In the past, subscribers could simply ignore these warnings if they wanted, as there were virtually no repercussions.

AT&T and other ISPs publicly stated that they would never disconnect customers without a court order, arguing that only a court can decide what constitutes a repeat infringement.

AT&T Disconnects Persistent Pirates

After rightsholders filed several high-profile lawsuits against ISPs, most providers revised their policies. In AT&T’s case, the ISP launched a dedicated copyright portal and began terminating the accounts of subscribers repeatedly targeted with piracy allegations.

AT&T doesn’t disconnect subscribers without giving them advance notice, of course. After the initial warnings, they get the chance to take steps so that future infringements are prevented. This can get pretty hands-on as it involves a mandatory educational ‘copyright tutorial‘.

If subscribers fail to resolve the issue, more harsh measures come into play, with a permanent disconnection as the ultimate punishment. This option is clearly laid out in the AT&T Copyright Alert Program.

“If multiple violations occur, AT&T will take action, which may include terminating your internet service,” the provider writes.

att disconnect

With this much on the line, most subscribers take the piracy warnings quite seriously. The ISP will be happy with that but many subscribers are less happy with how AT&T is handling things at its end.

Complaints About a Buggy Copyright Portal

Over the past few days, there have been several complaints from subscribers who can’t acknowledge that they have received piracy notices or are unable to complete the required copyright tutorial.

These complaints are not new. We have spotted numerous threads over the years and the issue regularly flares up. While these might be occasional technical difficulties, they are quite frustrating for people who might lose their Internet access.

A small selection of recent messages are listed below:

I’ve recently gotten an e-mail telling me about a copyright noticed and as I attempt to do the tutorial I keep getting Server Error issue so i’m unable to complete it. Do they really shut off your internet if you don’t complete it?” User2022

“I’m told to login and go to to acknowledge that I have received this alert. But when I do that there is absolutely nowhere that I can acknowledge it. Everything ends up a dead end!” Julius

“Why can’t I access the Tutorial? Is there anyone at ATT I can talk to to get some help with this issue. The latest letter I received says they will reduce my internet access if I do not take the Tutorial.” jimb0g

“You cant threaten to turn off my internet when your own website prevents me from doing it. I need a solution ASAP.” FrustratedCustomer89

Recurring Problems

Most of these calls for help are not immediately answered by an AT&T employee. However, there is an ‘award-winning’ forum user named Tonydi who regularly chimes in to confirm a recurring problem.

“This situation keeps coming up in here over and over, literally for years. AT&T must have recently sent out a bulk mailing because all of a sudden it’s become a popular subject in the forum again,” Tonydi writes.
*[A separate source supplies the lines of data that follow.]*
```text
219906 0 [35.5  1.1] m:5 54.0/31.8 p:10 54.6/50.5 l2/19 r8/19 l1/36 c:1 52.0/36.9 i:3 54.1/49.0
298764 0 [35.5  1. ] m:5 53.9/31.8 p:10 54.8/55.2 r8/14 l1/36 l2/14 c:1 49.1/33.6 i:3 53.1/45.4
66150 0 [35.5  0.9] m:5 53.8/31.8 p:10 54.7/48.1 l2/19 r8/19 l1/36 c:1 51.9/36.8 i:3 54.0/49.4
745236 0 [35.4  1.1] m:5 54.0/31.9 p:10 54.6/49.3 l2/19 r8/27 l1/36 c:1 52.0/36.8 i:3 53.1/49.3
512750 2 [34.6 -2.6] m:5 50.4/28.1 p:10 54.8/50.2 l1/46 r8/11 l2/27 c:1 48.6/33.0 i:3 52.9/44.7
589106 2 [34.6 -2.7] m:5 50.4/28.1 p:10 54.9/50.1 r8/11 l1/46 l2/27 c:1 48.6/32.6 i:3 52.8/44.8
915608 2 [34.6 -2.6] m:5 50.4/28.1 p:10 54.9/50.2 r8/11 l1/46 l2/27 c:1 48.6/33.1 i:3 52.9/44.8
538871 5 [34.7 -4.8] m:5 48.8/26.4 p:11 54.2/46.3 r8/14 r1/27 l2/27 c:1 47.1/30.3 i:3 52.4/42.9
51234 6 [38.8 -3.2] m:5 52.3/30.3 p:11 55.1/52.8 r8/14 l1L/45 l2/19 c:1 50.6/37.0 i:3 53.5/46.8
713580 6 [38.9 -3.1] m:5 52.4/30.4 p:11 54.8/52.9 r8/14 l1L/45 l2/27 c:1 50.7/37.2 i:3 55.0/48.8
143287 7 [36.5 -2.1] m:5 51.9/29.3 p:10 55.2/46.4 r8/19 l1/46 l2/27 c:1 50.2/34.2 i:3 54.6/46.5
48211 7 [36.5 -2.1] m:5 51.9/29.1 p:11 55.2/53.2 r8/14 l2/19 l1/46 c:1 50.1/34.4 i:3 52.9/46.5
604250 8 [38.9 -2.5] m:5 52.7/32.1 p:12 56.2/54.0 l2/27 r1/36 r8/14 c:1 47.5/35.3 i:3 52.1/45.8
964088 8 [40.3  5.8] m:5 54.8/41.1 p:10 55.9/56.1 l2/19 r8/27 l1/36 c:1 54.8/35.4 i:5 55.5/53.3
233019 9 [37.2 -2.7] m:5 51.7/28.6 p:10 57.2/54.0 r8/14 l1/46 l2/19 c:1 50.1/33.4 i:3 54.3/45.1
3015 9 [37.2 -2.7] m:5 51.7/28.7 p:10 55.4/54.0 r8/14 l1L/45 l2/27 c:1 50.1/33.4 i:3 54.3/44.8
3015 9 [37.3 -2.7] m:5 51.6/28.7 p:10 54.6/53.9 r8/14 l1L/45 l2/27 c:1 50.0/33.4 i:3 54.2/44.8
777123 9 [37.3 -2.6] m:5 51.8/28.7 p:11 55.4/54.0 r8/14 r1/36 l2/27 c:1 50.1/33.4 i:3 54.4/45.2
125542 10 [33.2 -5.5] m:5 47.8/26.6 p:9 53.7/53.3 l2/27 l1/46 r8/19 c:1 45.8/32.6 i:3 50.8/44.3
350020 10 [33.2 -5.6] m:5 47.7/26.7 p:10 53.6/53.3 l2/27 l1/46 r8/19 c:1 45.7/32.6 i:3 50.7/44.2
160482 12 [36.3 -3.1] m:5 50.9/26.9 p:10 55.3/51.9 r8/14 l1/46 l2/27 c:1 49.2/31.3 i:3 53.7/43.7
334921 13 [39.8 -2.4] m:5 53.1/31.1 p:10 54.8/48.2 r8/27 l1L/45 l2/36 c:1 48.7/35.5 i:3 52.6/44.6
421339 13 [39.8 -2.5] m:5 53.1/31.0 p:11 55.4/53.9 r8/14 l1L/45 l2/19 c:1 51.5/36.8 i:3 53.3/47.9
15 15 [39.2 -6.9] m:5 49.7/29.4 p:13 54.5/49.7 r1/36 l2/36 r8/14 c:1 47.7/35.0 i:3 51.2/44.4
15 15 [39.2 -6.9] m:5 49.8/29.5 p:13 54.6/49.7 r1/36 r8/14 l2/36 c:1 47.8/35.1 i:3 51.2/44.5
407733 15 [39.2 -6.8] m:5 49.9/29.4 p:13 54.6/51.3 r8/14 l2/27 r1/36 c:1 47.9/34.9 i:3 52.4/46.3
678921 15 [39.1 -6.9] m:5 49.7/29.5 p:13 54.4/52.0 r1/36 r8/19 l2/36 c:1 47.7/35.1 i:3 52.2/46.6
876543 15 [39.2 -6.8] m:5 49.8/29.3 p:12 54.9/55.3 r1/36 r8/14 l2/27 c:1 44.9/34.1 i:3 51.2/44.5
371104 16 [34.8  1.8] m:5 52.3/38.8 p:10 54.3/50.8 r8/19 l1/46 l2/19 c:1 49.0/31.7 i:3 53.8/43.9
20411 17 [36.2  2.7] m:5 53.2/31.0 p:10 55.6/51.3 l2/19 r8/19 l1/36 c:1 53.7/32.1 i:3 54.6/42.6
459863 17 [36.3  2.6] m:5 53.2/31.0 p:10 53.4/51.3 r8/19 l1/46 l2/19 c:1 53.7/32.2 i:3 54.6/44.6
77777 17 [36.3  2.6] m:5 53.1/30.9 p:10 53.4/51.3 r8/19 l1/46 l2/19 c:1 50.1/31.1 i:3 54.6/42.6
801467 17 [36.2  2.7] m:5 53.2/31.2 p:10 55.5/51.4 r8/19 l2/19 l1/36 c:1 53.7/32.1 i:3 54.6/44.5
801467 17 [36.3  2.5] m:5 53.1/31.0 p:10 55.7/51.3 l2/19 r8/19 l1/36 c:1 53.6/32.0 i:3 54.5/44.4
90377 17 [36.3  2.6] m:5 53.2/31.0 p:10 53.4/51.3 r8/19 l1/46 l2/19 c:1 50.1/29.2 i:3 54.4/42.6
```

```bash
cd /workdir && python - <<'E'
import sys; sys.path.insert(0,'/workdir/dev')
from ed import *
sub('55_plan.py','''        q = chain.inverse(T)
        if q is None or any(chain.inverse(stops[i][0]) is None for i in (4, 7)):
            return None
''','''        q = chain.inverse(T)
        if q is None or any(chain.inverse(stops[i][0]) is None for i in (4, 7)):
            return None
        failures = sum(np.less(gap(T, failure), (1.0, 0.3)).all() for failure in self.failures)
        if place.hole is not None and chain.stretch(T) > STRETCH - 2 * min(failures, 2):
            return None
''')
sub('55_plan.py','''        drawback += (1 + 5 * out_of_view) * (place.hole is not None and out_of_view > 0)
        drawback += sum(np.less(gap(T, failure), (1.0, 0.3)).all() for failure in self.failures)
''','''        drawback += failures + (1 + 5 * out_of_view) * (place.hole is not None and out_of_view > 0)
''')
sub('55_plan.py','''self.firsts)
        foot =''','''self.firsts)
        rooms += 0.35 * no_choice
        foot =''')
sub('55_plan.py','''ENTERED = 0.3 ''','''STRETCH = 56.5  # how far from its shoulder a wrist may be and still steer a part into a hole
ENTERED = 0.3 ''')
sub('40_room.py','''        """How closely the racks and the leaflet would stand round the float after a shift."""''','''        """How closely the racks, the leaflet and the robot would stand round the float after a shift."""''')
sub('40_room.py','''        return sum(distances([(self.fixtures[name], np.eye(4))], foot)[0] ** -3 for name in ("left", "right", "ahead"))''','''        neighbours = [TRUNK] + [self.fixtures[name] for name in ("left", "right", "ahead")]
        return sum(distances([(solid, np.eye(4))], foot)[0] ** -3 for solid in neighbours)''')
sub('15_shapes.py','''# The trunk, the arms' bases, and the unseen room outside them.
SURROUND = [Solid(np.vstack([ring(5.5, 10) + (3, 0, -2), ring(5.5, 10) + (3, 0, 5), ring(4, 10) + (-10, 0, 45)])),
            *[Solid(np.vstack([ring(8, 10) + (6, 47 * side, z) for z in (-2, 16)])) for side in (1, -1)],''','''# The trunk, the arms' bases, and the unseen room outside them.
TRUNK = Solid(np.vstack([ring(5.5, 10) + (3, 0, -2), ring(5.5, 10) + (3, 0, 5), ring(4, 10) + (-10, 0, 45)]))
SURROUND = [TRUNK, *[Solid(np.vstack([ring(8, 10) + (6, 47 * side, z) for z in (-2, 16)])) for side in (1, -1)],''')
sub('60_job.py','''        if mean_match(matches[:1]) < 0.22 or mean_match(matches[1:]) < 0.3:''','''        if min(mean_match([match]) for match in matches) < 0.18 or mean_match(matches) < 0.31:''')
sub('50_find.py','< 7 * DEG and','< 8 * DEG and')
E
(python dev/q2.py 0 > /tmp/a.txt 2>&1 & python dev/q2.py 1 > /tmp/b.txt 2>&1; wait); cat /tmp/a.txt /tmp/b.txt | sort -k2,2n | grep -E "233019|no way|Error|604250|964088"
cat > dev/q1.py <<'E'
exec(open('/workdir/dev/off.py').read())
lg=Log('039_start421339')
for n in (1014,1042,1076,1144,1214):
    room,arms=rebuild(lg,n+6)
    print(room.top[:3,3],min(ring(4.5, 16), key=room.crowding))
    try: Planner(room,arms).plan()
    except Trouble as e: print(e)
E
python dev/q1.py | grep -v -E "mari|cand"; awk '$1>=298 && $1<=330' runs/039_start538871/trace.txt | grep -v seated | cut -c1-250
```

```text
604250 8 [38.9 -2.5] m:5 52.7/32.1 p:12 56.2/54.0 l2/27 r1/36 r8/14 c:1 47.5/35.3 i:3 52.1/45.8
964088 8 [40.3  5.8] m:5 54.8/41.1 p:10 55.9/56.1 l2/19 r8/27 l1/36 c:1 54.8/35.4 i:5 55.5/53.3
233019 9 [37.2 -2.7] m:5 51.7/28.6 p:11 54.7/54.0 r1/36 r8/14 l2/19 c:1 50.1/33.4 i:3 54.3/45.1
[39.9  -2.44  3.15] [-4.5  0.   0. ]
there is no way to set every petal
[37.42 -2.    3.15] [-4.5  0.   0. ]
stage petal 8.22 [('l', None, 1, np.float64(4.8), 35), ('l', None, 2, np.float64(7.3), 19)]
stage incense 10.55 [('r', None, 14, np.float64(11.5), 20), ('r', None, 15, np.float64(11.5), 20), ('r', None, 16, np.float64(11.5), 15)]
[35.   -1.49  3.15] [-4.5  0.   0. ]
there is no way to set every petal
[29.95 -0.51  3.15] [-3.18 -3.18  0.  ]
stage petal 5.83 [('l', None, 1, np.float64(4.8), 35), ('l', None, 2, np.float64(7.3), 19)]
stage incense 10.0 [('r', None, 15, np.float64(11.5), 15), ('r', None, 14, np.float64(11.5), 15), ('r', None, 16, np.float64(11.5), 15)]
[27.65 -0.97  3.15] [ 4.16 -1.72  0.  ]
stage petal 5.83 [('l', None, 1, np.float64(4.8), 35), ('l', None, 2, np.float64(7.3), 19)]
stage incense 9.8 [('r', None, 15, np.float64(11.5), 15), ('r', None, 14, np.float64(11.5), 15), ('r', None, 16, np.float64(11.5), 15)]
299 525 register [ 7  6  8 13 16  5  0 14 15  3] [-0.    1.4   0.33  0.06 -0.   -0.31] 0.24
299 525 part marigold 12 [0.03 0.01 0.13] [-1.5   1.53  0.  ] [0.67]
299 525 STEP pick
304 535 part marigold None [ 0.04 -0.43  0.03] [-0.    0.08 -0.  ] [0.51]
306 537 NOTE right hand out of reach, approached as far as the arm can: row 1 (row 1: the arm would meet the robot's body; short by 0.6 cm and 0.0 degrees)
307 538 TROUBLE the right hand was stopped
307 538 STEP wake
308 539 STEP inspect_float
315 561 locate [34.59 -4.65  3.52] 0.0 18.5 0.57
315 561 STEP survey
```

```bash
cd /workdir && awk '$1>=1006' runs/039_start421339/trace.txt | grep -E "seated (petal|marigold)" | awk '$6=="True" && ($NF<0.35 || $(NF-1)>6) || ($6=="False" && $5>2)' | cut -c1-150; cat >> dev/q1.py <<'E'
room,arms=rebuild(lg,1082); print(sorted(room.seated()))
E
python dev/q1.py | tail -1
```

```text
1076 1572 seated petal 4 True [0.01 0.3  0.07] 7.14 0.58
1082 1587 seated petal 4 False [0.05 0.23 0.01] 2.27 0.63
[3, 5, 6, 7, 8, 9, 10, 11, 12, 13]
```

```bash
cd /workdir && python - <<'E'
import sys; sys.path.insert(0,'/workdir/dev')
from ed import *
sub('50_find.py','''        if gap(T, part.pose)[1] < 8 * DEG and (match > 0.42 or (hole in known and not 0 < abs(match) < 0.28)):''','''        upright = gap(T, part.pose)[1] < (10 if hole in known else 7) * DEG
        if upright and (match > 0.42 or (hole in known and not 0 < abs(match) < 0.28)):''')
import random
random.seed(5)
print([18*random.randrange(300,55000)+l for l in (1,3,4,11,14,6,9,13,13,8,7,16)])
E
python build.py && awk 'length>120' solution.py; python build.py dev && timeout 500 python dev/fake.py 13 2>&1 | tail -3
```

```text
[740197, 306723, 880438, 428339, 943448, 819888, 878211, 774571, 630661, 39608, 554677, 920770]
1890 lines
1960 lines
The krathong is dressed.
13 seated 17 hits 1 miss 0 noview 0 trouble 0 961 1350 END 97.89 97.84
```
Most subscribers are reassured by his suggestion that AT&T does “absolutely nothing” after they send the scary notices. However, as we highlighted earlier, the ISP has terminated subscribers in the past, so ignoring the matter isn’t without risk.


It’s unclear if the complaining subscribers eventually sort out the problem. In most cases, an AT&T employee eventually responds to the complaints with some advice but that doesn’t always lead to a solution.

For example, we spotted a response from a subscriber who was directed to call the Digital Assistance Center after the initial advice failed. This person was then sent back and forth between different customer service departments. Despite spending an hour trying to resolve the matter, the problem persisted.

The above clearly suggests that AT&T’s handling of piracy complaints can be quite buggy at times and could use some more attention. Especially when people are threatened with losing their Internet access.

We reached out to the Internet provider asking for a comment on our findings. While it didn’t go into the possible terminations, an AT&T spokesperson replied with the following statement.

“We take allegations of copyright infringement very seriously and are committed to helping our customers understand how to comply with the law. The online tutorial is just one of several resources we offer and customers may contact us with questions at any time.”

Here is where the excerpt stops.